“Menos dogmas”, apelava Voltaire. Nas redes sociais, milhares de imagens do escritor sob o título Je suis Charlie foram compartilhadas. Em discursos e pela internet, uma suposta frase de Voltaire passou a ser repetida: “Não concordo com uma só palavra que você diga. Mas vou defender seu direito de dizê-la até minha morte”. Especialistas garantem: ele jamais disse isso. Seja qual for a versão correta, a disseminação das referências a Voltaire foi logo sentida nas vendas de suas obras, que por anos experimentam modesta performance.
Segundo Brown, as quatro edições do Tratado sobre a tolerância venderam 300 cópias na semana seguinte ao atentado na França. Mas, nos sete dias posteriores, chegaram a 10 mil. “Em 11 anos, foram vendidos cerca de 120 mil exemplares. Em uma semana, as vendas foram iguais a um ano”, comparou. No site da Amazon.fr, o livro passou a ser o número 1 em religião, filosofia e outros gêneros. Algumas editoras da França decidiram imprimir novas versões do texto, diante do êxito e da procura até mesmo por escolas, que passaram a incluir as obras nos programas deste ano.
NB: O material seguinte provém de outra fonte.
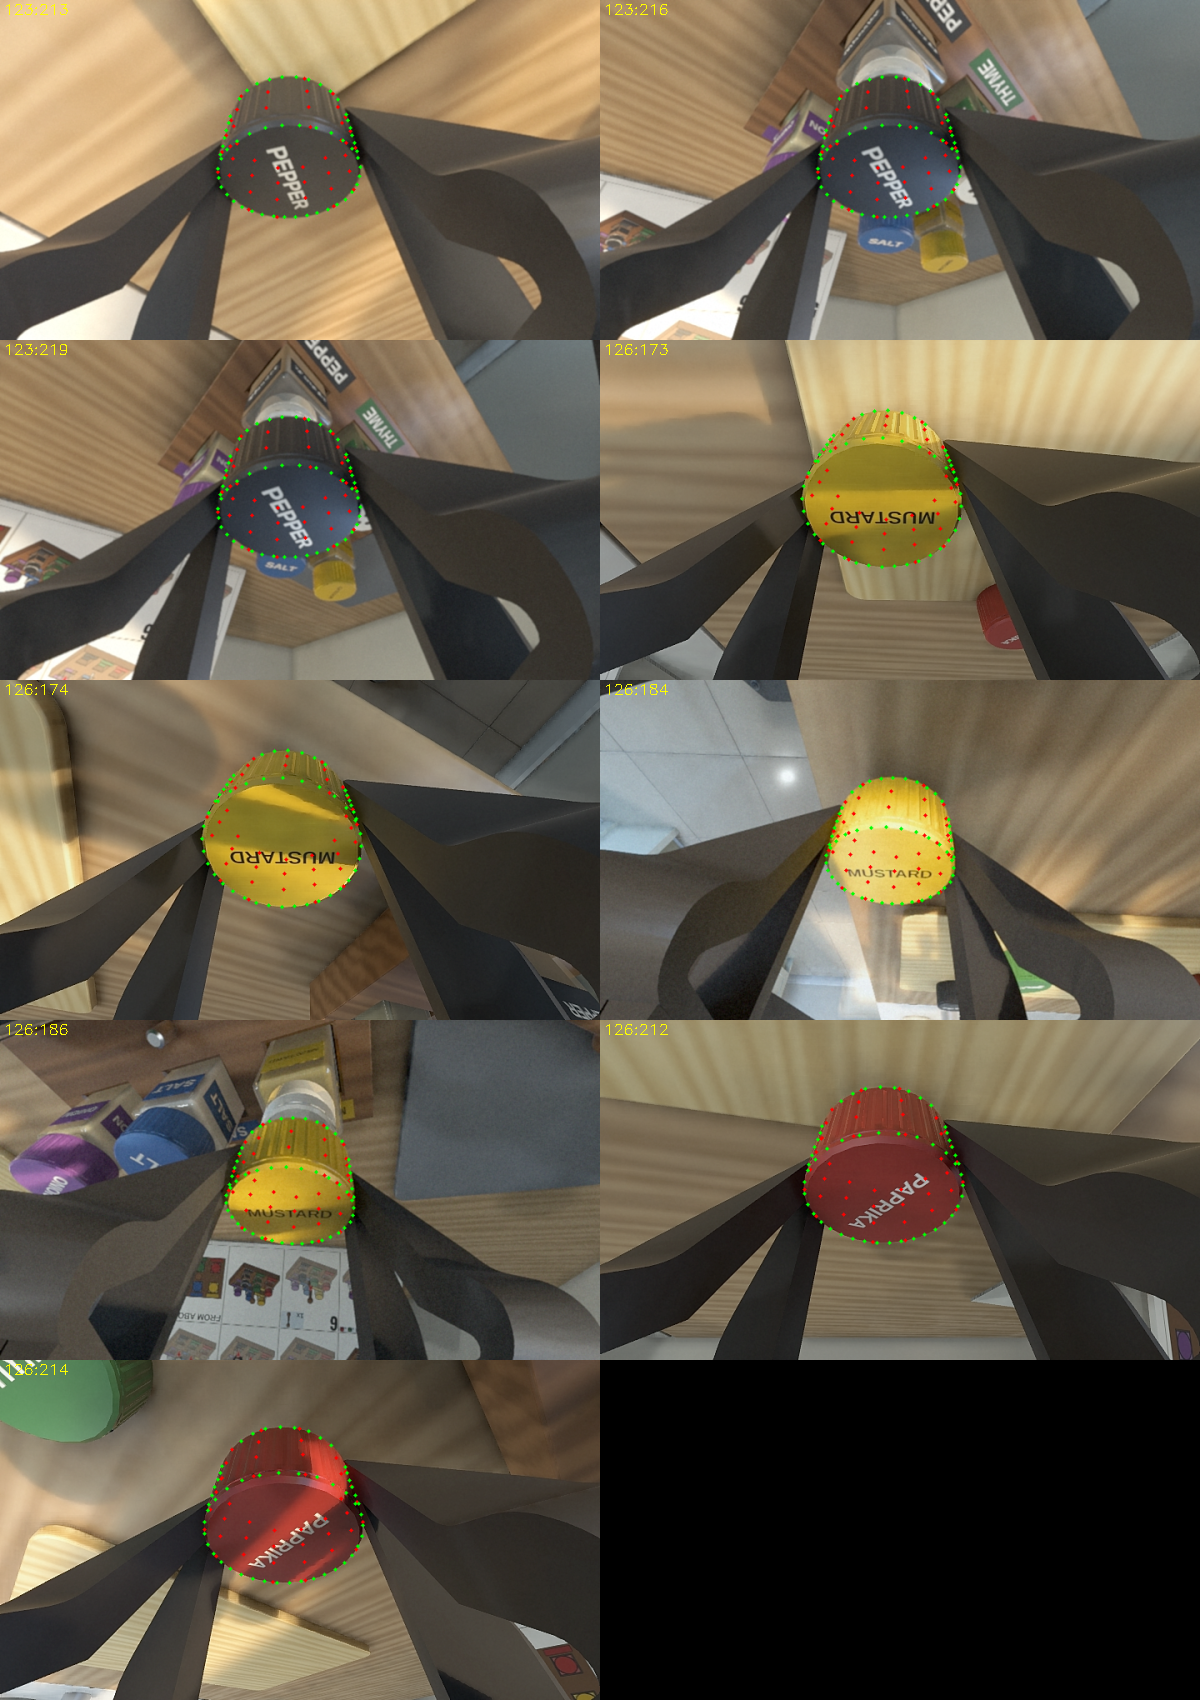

O pesquisador reconhece que o mundo em que vivia Voltaire era diferente do nosso. “Mas ele já era contra tudo o que representa terrorismo ou extremismo religioso. Ele teria condenado tudo isso”, garantiu o britânico, que dirige um centro de estudos na pequena cidade de Ferney-Voltaire, onde o escritor passou anos para evitar ser preso pelas autoridades em Paris. O especialista lamenta que escolas e sociedade não tenham dado atenção às obras do francês nos últimos tempos. “Voltaire foi preso por ser impertinente. Não tolerava a hipocrisia e fez questão de lutar contra o extremismo religioso. Ele tem muito a nos ensinar”, acredita.
Voltaire chegou a Genebra em 1755, fugindo do que acreditava ser ameaça real à sua vida por parte da nobreza francesa. Na cidade suíça, ele radicalizaria o discurso contra a intolerância religiosa. Poucos anos depois e já com uma grande fortuna, ele compraria um castelo na região ao lado de Genebra, conhecida como Ferney. Ali, construiu fábricas para relojoeiros suíços e casas populares. Logo depois da morte do escritor, a cidade adicionou Voltaire a seu nome. A praça central ganhou uma estátua em sua homenagem.
Nem todos concordam com o uso da imagem de Voltaire para marcar o ataque contra o Charlie Hebdo. A principal crítica se refere à peça que ele escreveu em 1736, O fanatismo ou Maomé. O protagonista é um profeta impostor e cruel que acaba ganhando o apoio dos órgãos de censura da época, liderados por católicos. Especialistas defendem o autor, explicando que o ataque era contra “todas as religiões”. A peça estreou em 1741, mas não teve vida longa. Quando bispos se deram conta de que o ataque era contra a Igreja Católica, o espetáculo foi proibido.
Pesquisadores garantem que Voltaire mudou de atitude sobre o Islã ao longo de sua vida. Em 1770, ele disse: “Outros povos podem pensar melhor que os habitantes da Europa”. Referia-se ao Oriente Médio.